Bits of matter or particles vary in sizes. They can be larger or smaller than atoms. And, for instance, we all believe that the subatomic particles that make up an atom are electrons, protons, and neutrons.
Well, many scientists consider that the god particle gives all matter its mass.
4. The Top Scientific Achievement So Far
Scientists say they are almost certain they have proven the existence of the Higgs boson — a never-before-seen subatomic particle long thought to be a fundamental building block of the universe.
Experts say finding the elusive particle would rank as one of the top scientific achievements of the past 50 years.
5. Why Call Them Bosons?
It is one proud feeling for all Indians that it is named after the famous physicist Satyendra Nath Bose. It is mentioned that it was Bose who figured out the behavior of the group of identical photons.
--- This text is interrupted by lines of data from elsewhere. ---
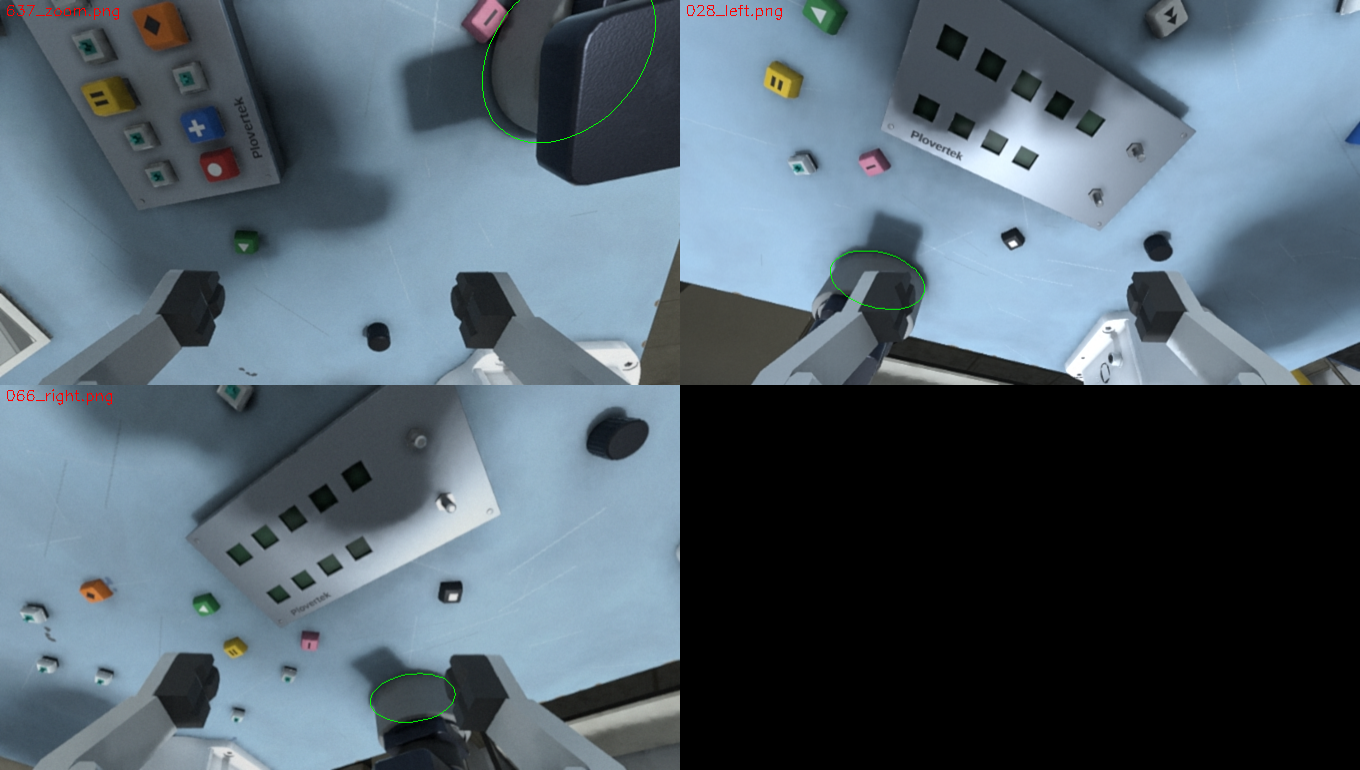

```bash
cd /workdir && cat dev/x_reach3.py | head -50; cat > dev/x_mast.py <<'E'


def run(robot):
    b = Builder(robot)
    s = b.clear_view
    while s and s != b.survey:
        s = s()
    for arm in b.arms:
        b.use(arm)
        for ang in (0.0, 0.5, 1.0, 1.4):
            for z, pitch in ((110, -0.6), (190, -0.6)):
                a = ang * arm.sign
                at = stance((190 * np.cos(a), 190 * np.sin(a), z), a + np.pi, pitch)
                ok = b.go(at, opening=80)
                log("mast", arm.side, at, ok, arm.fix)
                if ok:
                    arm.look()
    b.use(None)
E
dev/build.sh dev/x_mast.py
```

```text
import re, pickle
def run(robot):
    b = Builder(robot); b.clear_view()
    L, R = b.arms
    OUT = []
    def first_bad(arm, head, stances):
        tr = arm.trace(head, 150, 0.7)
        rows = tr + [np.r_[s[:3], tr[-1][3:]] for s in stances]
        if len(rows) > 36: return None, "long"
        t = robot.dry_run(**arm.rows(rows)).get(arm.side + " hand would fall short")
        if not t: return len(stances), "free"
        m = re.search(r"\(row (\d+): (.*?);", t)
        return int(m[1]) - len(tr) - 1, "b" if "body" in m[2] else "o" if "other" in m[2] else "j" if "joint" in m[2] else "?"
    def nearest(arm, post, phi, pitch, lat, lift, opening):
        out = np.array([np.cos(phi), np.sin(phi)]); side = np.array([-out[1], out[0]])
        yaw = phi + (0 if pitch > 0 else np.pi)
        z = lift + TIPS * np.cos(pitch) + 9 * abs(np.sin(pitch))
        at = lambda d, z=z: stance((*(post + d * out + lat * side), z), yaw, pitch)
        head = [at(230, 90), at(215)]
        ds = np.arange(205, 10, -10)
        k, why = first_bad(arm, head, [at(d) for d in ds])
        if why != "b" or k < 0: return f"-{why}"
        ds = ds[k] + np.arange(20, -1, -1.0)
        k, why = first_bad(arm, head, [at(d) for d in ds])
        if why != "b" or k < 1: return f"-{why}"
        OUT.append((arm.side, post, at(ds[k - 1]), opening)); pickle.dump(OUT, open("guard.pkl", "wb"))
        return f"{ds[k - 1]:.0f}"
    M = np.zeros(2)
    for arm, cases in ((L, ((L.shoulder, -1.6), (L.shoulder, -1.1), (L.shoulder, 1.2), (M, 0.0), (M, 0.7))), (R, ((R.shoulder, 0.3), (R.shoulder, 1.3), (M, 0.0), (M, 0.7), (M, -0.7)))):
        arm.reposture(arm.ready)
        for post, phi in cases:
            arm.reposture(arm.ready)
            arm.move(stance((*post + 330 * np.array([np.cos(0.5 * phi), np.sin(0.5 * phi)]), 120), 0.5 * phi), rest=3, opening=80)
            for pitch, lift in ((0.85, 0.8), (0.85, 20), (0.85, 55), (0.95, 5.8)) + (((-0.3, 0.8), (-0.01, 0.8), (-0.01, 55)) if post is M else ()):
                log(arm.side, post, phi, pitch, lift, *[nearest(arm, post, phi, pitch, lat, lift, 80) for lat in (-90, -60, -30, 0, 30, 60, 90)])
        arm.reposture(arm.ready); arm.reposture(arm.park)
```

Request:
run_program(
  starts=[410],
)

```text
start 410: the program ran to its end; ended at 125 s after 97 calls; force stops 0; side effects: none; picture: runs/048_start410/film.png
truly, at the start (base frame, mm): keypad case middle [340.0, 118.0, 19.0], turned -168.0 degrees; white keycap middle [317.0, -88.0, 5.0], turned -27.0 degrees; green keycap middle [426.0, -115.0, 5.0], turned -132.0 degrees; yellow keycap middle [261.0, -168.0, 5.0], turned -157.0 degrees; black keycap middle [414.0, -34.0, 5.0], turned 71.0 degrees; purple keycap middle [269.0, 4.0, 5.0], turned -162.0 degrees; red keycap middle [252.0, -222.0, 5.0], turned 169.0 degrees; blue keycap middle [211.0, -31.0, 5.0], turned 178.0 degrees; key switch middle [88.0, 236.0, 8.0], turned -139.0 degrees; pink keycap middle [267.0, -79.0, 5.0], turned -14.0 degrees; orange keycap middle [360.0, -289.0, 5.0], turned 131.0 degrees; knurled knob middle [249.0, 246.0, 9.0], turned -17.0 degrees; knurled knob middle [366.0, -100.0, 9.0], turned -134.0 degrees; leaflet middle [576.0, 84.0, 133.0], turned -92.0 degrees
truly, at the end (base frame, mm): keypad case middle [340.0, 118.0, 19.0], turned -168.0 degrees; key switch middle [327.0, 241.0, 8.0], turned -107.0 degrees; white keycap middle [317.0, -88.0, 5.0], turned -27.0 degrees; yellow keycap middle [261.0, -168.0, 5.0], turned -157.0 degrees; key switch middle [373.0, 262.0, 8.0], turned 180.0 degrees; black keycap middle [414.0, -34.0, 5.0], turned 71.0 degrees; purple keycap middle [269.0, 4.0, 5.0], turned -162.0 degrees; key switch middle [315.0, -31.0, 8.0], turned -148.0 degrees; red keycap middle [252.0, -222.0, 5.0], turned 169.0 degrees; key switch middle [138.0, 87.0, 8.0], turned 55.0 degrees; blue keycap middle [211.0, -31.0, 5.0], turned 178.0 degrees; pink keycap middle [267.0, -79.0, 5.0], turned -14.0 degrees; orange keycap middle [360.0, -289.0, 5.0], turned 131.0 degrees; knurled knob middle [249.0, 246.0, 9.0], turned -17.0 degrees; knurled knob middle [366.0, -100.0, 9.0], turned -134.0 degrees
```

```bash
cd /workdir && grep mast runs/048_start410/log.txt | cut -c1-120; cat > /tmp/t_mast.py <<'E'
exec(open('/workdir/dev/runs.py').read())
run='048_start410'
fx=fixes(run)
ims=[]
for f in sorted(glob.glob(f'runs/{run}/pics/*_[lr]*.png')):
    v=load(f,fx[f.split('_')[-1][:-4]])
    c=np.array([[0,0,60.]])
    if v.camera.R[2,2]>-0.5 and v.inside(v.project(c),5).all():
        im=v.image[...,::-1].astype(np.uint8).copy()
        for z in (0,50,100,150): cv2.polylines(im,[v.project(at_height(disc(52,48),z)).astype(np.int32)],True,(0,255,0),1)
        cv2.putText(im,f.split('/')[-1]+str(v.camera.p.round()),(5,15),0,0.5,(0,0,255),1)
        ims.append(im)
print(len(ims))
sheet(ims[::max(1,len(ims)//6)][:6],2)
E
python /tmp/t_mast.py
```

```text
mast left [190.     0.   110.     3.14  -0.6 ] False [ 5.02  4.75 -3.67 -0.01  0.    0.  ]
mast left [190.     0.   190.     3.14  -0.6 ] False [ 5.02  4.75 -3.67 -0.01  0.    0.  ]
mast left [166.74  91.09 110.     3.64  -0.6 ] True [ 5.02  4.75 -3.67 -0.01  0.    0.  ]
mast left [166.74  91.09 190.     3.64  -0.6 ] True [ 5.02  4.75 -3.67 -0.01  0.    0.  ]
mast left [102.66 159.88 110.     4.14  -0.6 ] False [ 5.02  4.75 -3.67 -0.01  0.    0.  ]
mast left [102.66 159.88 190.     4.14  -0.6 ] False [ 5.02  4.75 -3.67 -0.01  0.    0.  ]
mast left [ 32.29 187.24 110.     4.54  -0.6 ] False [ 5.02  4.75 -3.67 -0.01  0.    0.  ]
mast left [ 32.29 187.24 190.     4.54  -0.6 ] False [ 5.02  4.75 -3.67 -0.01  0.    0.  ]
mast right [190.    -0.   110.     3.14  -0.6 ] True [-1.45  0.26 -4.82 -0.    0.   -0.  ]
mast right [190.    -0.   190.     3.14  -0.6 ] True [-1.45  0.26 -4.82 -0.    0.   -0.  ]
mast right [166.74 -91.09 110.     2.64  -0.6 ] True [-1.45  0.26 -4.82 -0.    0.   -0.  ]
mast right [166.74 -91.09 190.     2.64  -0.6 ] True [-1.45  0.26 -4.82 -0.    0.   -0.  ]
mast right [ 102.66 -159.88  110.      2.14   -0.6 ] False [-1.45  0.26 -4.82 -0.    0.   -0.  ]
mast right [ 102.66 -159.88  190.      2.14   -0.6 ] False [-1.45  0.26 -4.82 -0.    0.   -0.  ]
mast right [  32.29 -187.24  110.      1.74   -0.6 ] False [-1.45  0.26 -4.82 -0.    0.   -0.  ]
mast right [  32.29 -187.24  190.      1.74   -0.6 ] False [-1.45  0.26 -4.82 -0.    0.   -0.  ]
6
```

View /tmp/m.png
Scientist Bose was much into reproducing the Planck's law of radiation mathematically by using only quantum mechanical ideas. Even his technique laid the foundation of quantum statistics. Further, he then sent his paper to Albert Einstein. He then recognized the value of his calculation. Also, he translated that paper into German and published in the journal Zeitschrift fur Physik.
Further, the technique used by Bose goes under the name of Bose-Einstein Statistics. And, photons or particles which obey these statistics are known as bosons.
Must say, Einstein, did realize the enormous breakthrough Bose made. Only he took Bose’s work much further. Well, to celebrate Bose’s contribution to developing this theory, it was Physicist Paul Dirac who was the first to use the term “boson” to describe the particles that obeyed Bose-Einstein statistics.
So, we have learned many interesting things about Higgs Boson, but this is for sure that Higgs boson would not close the book on particle physics. Also, there is a popular theory called supersymmetry which does predict that there must be at least five Higgs particles. That means if one Higgs particle exists, it surely has relatives as well. Hence, finding the new particle would only be the beginning.